Among the Souto de Moura's Portuguese projects are a soaring stadium in Braga, the Burgo Tower in Porto, a convent restored as an inn in Amares, a subway in Porto, the Paula Rego Museum in Cascais, as well as shopping centers, schools, art galleries, homes and a cinema.
Most of the Porto-based architect's designs are in Portugal, but some have been built in Spain, Italy, Germany, the United Kingdom, and Switzerland.
"During the past three decades, Eduardo Souto de Moura has produced a body of work that is of our time but also carries echoes of architectural traditions," Lord Peter Palumbo, the prize jury chairman, said in the statement.

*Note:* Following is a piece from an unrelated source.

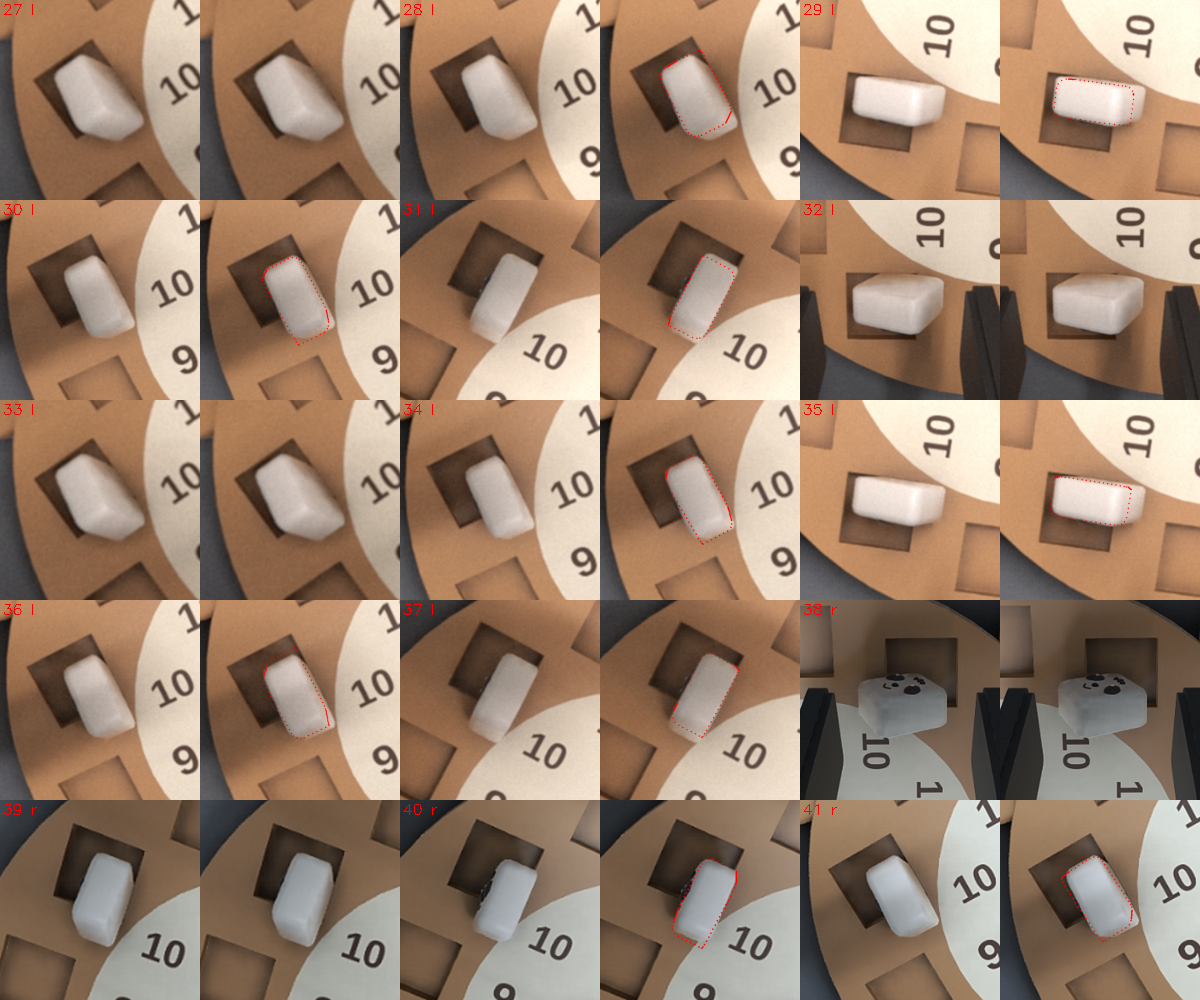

"His buildings have a unique ability to convey seemingly conflicting characteristics -- power and modesty, bravado and subtlety, bold public authority and a sense of intimacy -- at the same time," he said.
Among influences cited for his work are the sleek, spare designs of Mies van der Rohe, with his angular constructions employing granite, wood, marble, brick, steel, concrete -- sometimes in unexpected colors.
The granite face of a mountainside -- created with precise explosions with the detritus crushed for concrete -- forms one end of the stadium in Braga, which the Pritzker jury commended as "muscular, monumental and very much at home within its powerful landscape."